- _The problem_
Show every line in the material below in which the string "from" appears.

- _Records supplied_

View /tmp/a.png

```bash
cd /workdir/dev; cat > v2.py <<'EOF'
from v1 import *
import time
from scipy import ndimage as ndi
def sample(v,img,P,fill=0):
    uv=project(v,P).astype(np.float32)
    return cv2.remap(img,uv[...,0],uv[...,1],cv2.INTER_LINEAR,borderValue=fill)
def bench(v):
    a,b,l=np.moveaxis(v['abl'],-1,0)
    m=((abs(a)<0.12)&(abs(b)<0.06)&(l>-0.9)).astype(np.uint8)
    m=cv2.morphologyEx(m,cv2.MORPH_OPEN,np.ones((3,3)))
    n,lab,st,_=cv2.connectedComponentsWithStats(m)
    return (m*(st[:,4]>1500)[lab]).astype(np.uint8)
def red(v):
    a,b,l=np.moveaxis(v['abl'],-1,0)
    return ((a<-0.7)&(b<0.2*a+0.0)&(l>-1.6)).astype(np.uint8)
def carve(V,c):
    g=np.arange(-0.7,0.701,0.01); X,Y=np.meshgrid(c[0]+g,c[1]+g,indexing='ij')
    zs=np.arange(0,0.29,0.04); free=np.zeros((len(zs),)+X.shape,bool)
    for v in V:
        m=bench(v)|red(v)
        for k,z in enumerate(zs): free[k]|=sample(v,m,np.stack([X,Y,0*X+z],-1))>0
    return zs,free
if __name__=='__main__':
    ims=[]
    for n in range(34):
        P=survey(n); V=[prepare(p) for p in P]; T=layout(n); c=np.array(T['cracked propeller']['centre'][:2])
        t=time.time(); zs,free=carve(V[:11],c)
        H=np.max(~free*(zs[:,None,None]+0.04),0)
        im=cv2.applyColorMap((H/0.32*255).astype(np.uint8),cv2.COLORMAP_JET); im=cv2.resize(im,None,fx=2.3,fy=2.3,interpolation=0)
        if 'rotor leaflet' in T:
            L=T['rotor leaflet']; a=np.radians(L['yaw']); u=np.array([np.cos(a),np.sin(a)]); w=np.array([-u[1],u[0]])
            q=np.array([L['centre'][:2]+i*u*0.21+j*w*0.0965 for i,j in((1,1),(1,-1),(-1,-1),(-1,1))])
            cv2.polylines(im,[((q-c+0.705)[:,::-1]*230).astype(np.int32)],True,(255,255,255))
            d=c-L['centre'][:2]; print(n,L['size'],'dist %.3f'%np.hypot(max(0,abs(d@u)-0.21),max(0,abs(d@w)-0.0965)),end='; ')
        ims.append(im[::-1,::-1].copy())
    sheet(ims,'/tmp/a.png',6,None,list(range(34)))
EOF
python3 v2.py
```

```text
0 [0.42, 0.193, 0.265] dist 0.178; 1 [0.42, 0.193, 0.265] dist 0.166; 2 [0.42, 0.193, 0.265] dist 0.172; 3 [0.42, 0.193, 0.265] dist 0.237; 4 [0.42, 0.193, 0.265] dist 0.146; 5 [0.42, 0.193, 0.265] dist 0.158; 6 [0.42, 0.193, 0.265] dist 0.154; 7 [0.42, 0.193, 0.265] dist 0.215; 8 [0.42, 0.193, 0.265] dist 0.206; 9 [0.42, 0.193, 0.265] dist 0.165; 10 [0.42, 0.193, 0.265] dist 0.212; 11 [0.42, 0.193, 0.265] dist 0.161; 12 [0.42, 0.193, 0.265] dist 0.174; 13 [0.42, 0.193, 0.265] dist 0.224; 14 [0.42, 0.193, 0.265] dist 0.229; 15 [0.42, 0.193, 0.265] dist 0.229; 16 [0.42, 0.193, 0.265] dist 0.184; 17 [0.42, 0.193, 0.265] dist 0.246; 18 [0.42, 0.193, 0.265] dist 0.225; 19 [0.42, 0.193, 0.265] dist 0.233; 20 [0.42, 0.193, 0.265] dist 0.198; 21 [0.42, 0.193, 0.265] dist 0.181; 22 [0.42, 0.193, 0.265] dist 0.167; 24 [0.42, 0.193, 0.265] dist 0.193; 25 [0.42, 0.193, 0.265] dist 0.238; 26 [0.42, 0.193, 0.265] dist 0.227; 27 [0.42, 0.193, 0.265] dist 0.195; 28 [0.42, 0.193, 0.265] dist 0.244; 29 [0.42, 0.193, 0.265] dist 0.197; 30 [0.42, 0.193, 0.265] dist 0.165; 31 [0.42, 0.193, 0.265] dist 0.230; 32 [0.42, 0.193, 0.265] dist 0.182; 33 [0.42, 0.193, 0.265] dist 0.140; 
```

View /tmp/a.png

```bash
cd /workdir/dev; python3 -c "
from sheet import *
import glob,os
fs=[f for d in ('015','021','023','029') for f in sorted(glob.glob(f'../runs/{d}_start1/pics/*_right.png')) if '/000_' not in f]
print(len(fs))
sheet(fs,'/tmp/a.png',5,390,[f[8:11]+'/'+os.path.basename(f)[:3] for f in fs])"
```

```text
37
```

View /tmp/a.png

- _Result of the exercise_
from v1 import *
from scipy import ndimage as ndi
from sheet import *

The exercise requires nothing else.